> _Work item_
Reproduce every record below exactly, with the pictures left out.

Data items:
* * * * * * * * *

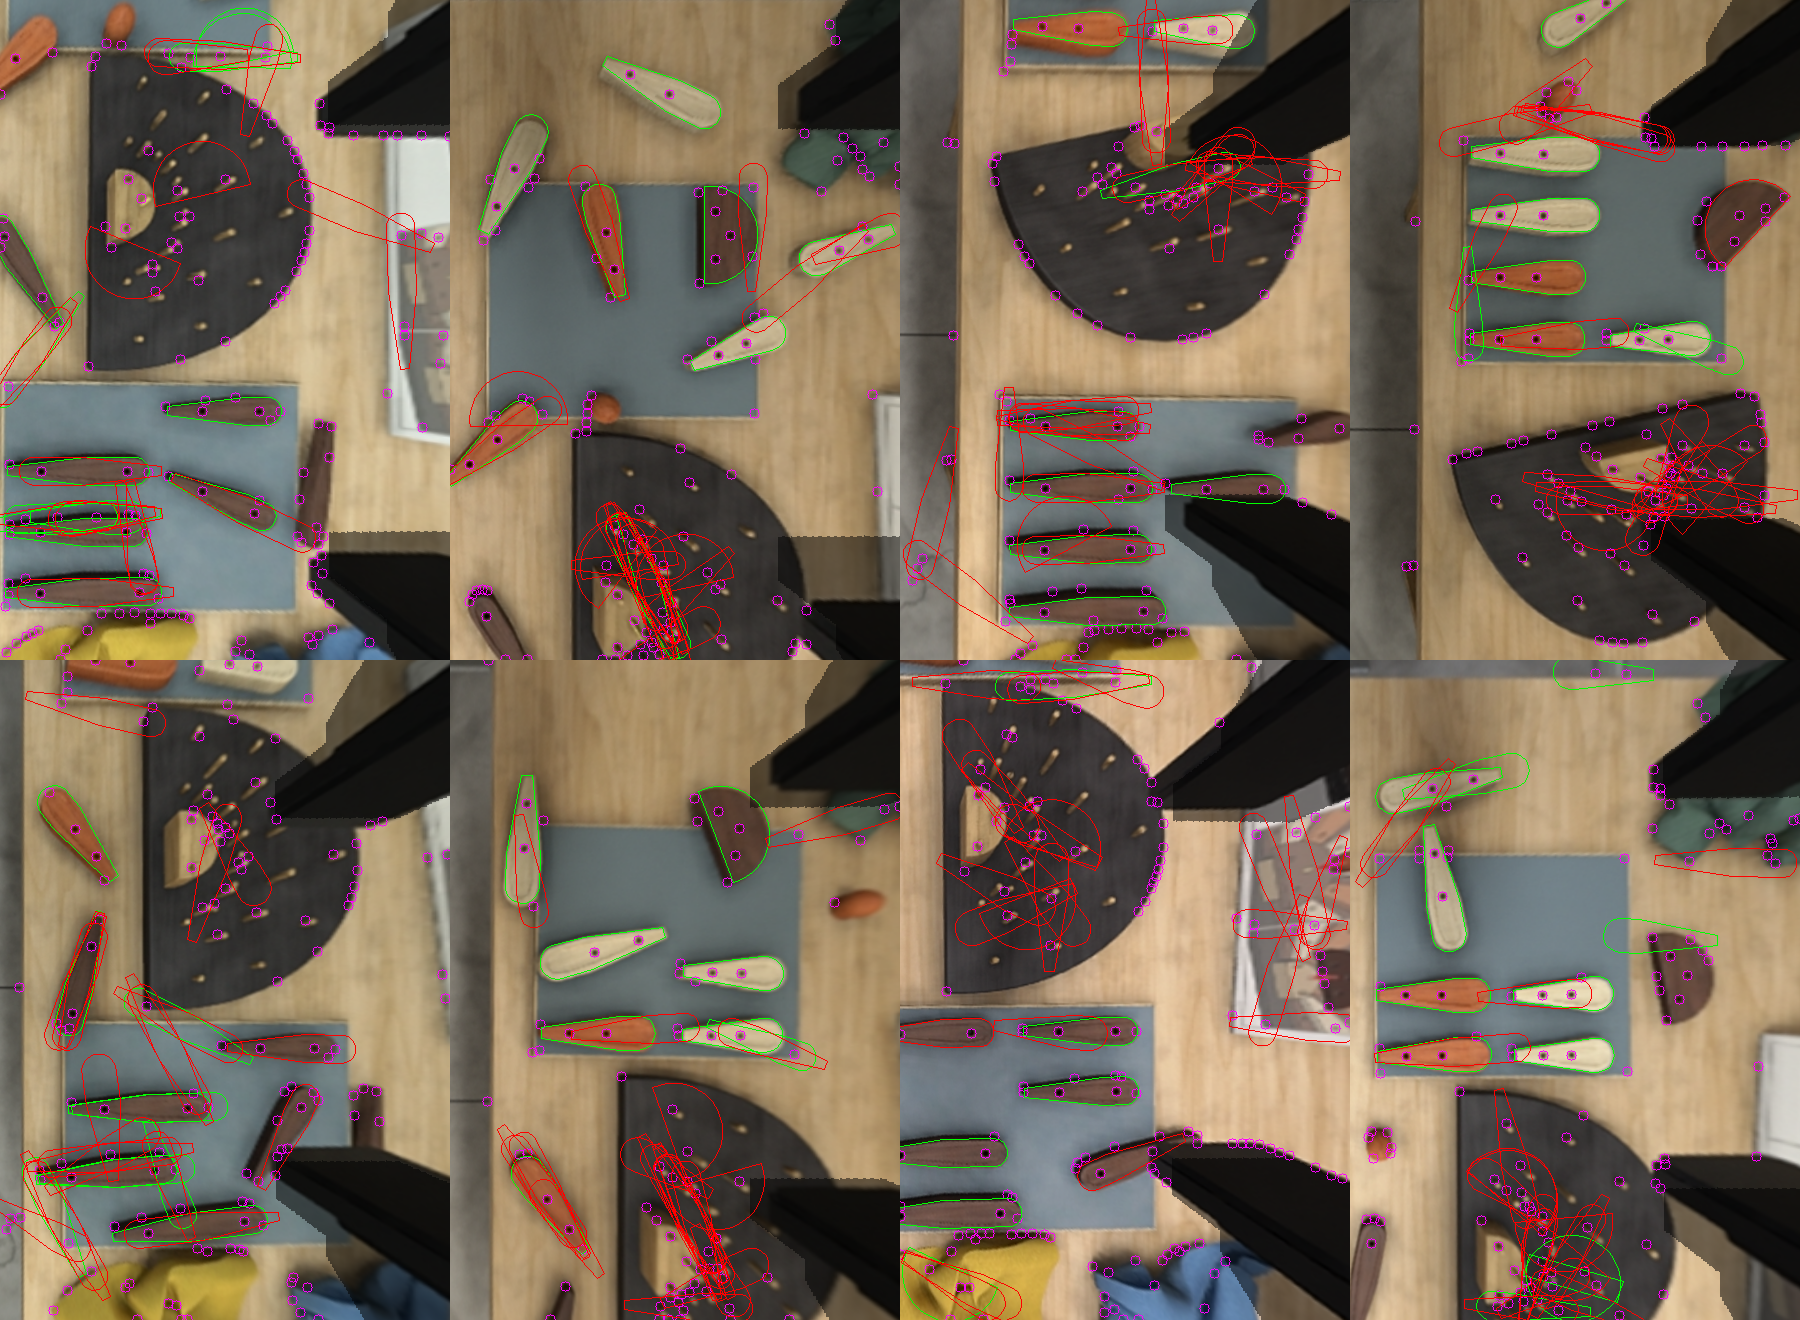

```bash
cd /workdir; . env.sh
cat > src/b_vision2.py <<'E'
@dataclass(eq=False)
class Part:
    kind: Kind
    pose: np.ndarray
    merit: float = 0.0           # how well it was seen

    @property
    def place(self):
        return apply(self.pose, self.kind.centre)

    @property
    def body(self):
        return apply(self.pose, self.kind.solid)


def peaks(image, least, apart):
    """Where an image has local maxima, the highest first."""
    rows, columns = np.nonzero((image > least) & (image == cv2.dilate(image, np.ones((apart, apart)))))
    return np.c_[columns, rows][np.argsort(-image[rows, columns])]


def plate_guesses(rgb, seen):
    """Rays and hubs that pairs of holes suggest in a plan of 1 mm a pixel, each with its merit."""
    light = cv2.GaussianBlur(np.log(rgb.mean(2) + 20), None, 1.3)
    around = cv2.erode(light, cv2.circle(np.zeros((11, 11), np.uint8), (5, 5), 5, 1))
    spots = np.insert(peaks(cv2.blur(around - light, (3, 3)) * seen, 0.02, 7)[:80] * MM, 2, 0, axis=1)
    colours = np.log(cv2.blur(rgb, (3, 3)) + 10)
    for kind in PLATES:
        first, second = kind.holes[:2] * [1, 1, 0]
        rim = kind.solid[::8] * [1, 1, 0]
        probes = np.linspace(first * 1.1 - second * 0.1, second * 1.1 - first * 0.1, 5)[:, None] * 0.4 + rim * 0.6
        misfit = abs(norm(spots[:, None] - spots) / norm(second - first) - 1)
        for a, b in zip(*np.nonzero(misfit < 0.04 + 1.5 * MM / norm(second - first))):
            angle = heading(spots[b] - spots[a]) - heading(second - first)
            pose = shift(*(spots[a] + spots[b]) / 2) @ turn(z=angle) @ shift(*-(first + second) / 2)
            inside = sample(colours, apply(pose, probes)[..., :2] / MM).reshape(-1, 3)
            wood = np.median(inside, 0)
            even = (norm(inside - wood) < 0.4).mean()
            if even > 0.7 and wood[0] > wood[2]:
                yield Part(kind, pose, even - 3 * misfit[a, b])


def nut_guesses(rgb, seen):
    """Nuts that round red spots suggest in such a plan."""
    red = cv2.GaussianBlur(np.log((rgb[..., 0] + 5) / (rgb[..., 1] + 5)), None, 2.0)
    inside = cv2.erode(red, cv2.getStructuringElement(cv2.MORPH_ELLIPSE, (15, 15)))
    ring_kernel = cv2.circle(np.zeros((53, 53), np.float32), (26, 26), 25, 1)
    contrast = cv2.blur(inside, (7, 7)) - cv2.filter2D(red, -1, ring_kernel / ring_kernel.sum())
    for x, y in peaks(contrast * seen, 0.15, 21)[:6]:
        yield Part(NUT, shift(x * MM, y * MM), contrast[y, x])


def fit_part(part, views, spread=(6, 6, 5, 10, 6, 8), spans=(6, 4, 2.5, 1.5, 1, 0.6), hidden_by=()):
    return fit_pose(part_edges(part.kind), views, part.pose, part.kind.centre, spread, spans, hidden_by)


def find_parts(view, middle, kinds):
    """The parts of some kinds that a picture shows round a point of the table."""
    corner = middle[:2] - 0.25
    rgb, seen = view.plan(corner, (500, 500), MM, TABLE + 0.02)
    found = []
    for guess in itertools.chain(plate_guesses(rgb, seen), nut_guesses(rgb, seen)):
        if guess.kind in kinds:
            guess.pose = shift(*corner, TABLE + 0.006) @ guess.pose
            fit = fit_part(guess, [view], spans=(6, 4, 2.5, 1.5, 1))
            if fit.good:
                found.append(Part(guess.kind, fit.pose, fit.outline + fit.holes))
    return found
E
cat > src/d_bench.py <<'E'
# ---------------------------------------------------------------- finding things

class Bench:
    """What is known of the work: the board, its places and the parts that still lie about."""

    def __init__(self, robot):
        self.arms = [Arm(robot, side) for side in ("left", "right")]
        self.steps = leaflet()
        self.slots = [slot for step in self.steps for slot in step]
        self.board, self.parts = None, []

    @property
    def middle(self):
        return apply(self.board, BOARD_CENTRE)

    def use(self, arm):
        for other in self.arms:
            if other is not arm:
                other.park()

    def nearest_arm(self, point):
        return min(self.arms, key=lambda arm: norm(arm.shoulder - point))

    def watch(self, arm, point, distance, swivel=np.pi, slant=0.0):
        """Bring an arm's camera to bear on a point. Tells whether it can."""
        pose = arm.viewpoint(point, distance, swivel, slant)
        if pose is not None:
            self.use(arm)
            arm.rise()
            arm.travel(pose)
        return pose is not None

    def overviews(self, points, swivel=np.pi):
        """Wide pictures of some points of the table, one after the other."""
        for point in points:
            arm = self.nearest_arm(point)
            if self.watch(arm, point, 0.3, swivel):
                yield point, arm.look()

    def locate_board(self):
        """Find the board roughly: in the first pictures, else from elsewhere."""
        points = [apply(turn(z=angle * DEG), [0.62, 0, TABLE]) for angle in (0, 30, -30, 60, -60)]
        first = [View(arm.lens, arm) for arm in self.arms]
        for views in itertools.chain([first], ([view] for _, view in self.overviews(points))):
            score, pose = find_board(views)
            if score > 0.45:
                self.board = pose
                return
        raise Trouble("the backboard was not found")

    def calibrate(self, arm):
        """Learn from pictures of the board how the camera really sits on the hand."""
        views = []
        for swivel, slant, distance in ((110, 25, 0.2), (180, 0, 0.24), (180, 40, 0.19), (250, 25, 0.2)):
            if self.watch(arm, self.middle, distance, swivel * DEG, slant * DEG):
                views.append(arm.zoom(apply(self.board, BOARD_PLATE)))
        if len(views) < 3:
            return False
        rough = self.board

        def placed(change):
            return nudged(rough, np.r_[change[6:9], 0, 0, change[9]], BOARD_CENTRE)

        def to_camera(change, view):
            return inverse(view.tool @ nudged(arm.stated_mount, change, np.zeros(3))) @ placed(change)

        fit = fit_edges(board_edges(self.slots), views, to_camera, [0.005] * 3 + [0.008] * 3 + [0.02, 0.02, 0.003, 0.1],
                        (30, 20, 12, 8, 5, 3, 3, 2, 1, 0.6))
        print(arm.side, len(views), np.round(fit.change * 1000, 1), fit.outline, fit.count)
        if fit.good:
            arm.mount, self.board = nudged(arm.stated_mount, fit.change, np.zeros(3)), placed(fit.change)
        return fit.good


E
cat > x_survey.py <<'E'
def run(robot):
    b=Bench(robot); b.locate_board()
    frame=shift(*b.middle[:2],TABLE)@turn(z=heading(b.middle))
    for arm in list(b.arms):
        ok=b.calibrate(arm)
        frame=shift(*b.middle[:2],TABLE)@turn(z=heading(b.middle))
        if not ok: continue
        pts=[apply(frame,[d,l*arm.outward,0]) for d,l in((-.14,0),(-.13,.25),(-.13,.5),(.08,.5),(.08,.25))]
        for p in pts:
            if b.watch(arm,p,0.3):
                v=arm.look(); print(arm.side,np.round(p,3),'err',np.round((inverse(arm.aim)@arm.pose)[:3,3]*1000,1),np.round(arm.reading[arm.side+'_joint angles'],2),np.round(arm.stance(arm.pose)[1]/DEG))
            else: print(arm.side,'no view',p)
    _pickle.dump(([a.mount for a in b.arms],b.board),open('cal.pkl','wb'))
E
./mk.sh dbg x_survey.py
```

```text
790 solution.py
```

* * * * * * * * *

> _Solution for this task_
```bash
cd /workdir; . env.sh
cat > src/b_vision2.py <<'E'
@dataclass(eq=False)
class Part:
    kind: Kind
    pose: np.ndarray
    merit: float = 0.0           # how well it was seen

    @property
    def place(self):
        return apply(self.pose, self.kind.centre)

    @property
    def body(self):
        return apply(self.pose, self.kind.solid)


def peaks(image, least, apart):
    """Where an image has local maxima, the highest first."""
    rows, columns = np.nonzero((image > least) & (image == cv2.dilate(image, np.ones((apart, apart)))))
    return np.c_[columns, rows][np.argsort(-image[rows, columns])]


def plate_guesses(rgb, seen):
    """Rays and hubs that pairs of holes suggest in a plan of 1 mm a pixel, each with its merit."""
    light = cv2.GaussianBlur(np.log(rgb.mean(2) + 20), None, 1.3)
    around = cv2.erode(light, cv2.circle(np.zeros((11, 11), np.uint8), (5, 5), 5, 1))
    spots = np.insert(peaks(cv2.blur(around - light, (3, 3)) * seen, 0.02, 7)[:80] * MM, 2, 0, axis=1)
    colours = np.log(cv2.blur(rgb, (3, 3)) + 10)
    for kind in PLATES:
        first, second = kind.holes[:2] * [1, 1, 0]
        rim = kind.solid[::8] * [1, 1, 0]
        probes = np.linspace(first * 1.1 - second * 0.1, second * 1.1 - first * 0.1, 5)[:, None] * 0.4 + rim * 0.6
        misfit = abs(norm(spots[:, None] - spots) / norm(second - first) - 1)
        for a, b in zip(*np.nonzero(misfit < 0.04 + 1.5 * MM / norm(second - first))):
            angle = heading(spots[b] - spots[a]) - heading(second - first)
            pose = shift(*(spots[a] + spots[b]) / 2) @ turn(z=angle) @ shift(*-(first + second) / 2)
            inside = sample(colours, apply(pose, probes)[..., :2] / MM).reshape(-1, 3)
            wood = np.median(inside, 0)
            even = (norm(inside - wood) < 0.4).mean()
            if even > 0.7 and wood[0] > wood[2]:
                yield Part(kind, pose, even - 3 * misfit[a, b])


def nut_guesses(rgb, seen):
    """Nuts that round red spots suggest in such a plan."""
    red = cv2.GaussianBlur(np.log((rgb[..., 0] + 5) / (rgb[..., 1] + 5)), None, 2.0)
    inside = cv2.erode(red, cv2.getStructuringElement(cv2.MORPH_ELLIPSE, (15, 15)))
    ring_kernel = cv2.circle(np.zeros((53, 53), np.float32), (26, 26), 25, 1)
    contrast = cv2.blur(inside, (7, 7)) - cv2.filter2D(red, -1, ring_kernel / ring_kernel.sum())
    for x, y in peaks(contrast * seen, 0.15, 21)[:6]:
        yield Part(NUT, shift(x * MM, y * MM), contrast[y, x])


def fit_part(part, views, spread=(6, 6, 5, 10, 6, 8), spans=(6, 4, 2.5, 1.5, 1, 0.6), hidden_by=()):
    return fit_pose(part_edges(part.kind), views, part.pose, part.kind.centre, spread, spans, hidden_by)


def find_parts(view, middle, kinds):
    """The parts of some kinds that a picture shows round a point of the table."""
    corner = middle[:2] - 0.25
    rgb, seen = view.plan(corner, (500, 500), MM, TABLE + 0.02)
    found = []
    for guess in itertools.chain(plate_guesses(rgb, seen), nut_guesses(rgb, seen)):
        if guess.kind in kinds:
            guess.pose = shift(*corner, TABLE + 0.006) @ guess.pose
            fit = fit_part(guess, [view], spans=(6, 4, 2.5, 1.5, 1))
            if fit.good:
                found.append(Part(guess.kind, fit.pose, fit.outline + fit.holes))
    return found
E
cat > src/d_bench.py <<'E'
# ---------------------------------------------------------------- finding things

class Bench:
    """What is known of the work: the board, its places and the parts that still lie about."""

    def __init__(self, robot):
        self.arms = [Arm(robot, side) for side in ("left", "right")]
        self.steps = leaflet()
        self.slots = [slot for step in self.steps for slot in step]
        self.board, self.parts = None, []

    @property
    def middle(self):
        return apply(self.board, BOARD_CENTRE)

    def use(self, arm):
        for other in self.arms:
            if other is not arm:
                other.park()

    def nearest_arm(self, point):
        return min(self.arms, key=lambda arm: norm(arm.shoulder - point))

    def watch(self, arm, point, distance, swivel=np.pi, slant=0.0):
        """Bring an arm's camera to bear on a point. Tells whether it can."""
        pose = arm.viewpoint(point, distance, swivel, slant)
        if pose is not None:
            self.use(arm)
            arm.rise()
            arm.travel(pose)
        return pose is not None

    def overviews(self, points, swivel=np.pi):
        """Wide pictures of some points of the table, one after the other."""
        for point in points:
            arm = self.nearest_arm(point)
            if self.watch(arm, point, 0.3, swivel):
                yield point, arm.look()

    def locate_board(self):
        """Find the board roughly: in the first pictures, else from elsewhere."""
        points = [apply(turn(z=angle * DEG), [0.62, 0, TABLE]) for angle in (0, 30, -30, 60, -60)]
        first = [View(arm.lens, arm) for arm in self.arms]
        for views in itertools.chain([first], ([view] for _, view in self.overviews(points))):
            score, pose = find_board(views)
            if score > 0.45:
                self.board = pose
                return
        raise Trouble("the backboard was not found")

    def calibrate(self, arm):
        """Learn from pictures of the board how the camera really sits on the hand."""
        views = []
        for swivel, slant, distance in ((110, 25, 0.2), (180, 0, 0.24), (180, 40, 0.19), (250, 25, 0.2)):
            if self.watch(arm, self.middle, distance, swivel * DEG, slant * DEG):
                views.append(arm.zoom(apply(self.board, BOARD_PLATE)))
        if len(views) < 3:
            return False
        rough = self.board

        def placed(change):
            return nudged(rough, np.r_[change[6:9], 0, 0, change[9]], BOARD_CENTRE)

        def to_camera(change, view):
            return inverse(view.tool @ nudged(arm.stated_mount, change, np.zeros(3))) @ placed(change)

        fit = fit_edges(board_edges(self.slots), views, to_camera, [0.005] * 3 + [0.008] * 3 + [0.02, 0.02, 0.003, 0.1],
                        (30, 20, 12, 8, 5, 3, 3, 2, 1, 0.6))
        print(arm.side, len(views), np.round(fit.change * 1000, 1), fit.outline, fit.count)
        if fit.good:
            arm.mount, self.board = nudged(arm.stated_mount, fit.change, np.zeros(3)), placed(fit.change)
        return fit.good


E
cat > x_survey.py <<'E'
def run(robot):
    b=Bench(robot); b.locate_board()
    frame=shift(*b.middle[:2],TABLE)@turn(z=heading(b.middle))
    for arm in list(b.arms):
        ok=b.calibrate(arm)
        frame=shift(*b.middle[:2],TABLE)@turn(z=heading(b.middle))
        if not ok: continue
        pts=[apply(frame,[d,l*arm.outward,0]) for d,l in((-.14,0),(-.13,.25),(-.13,.5),(.08,.5),(.08,.25))]
        for p in pts:
            if b.watch(arm,p,0.3):
                v=arm.look(); print(arm.side,np.round(p,3),'err',np.round((inverse(arm.aim)@arm.pose)[:3,3]*1000,1),np.round(arm.reading[arm.side+'_joint angles'],2),np.round(arm.stance(arm.pose)[1]/DEG))
            else: print(arm.side,'no view',p)
    _pickle.dump(([a.mount for a in b.arms],b.board),open('cal.pkl','wb'))
E
./mk.sh dbg x_survey.py
```

```text
790 solution.py
```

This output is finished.